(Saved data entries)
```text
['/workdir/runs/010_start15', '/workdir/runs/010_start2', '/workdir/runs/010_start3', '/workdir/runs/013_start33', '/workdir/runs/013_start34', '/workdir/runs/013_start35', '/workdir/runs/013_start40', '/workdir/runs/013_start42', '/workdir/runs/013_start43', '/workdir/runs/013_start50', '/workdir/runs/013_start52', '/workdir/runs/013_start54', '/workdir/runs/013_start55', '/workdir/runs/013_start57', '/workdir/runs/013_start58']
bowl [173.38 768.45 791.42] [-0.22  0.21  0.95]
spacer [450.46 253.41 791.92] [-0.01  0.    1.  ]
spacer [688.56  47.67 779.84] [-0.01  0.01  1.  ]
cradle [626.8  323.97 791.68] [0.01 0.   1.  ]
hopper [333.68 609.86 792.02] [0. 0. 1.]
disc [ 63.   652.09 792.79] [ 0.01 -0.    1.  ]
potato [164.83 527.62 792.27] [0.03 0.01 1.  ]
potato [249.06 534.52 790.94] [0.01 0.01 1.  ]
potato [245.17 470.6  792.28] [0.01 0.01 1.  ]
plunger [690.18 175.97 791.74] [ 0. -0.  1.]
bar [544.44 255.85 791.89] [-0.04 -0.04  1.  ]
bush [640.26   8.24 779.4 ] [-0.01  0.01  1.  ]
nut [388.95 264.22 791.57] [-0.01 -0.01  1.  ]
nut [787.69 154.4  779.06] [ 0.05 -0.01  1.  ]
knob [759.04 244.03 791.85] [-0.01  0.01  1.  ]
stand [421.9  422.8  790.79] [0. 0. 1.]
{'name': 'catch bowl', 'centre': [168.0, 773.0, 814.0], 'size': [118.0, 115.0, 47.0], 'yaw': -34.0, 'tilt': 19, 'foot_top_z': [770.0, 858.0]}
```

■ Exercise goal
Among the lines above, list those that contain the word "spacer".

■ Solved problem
spacer [450.46 253.41 791.92] [-0.01  0.    1.  ]
spacer [688.56  47.67 779.84] [-0.01  0.01  1.  ]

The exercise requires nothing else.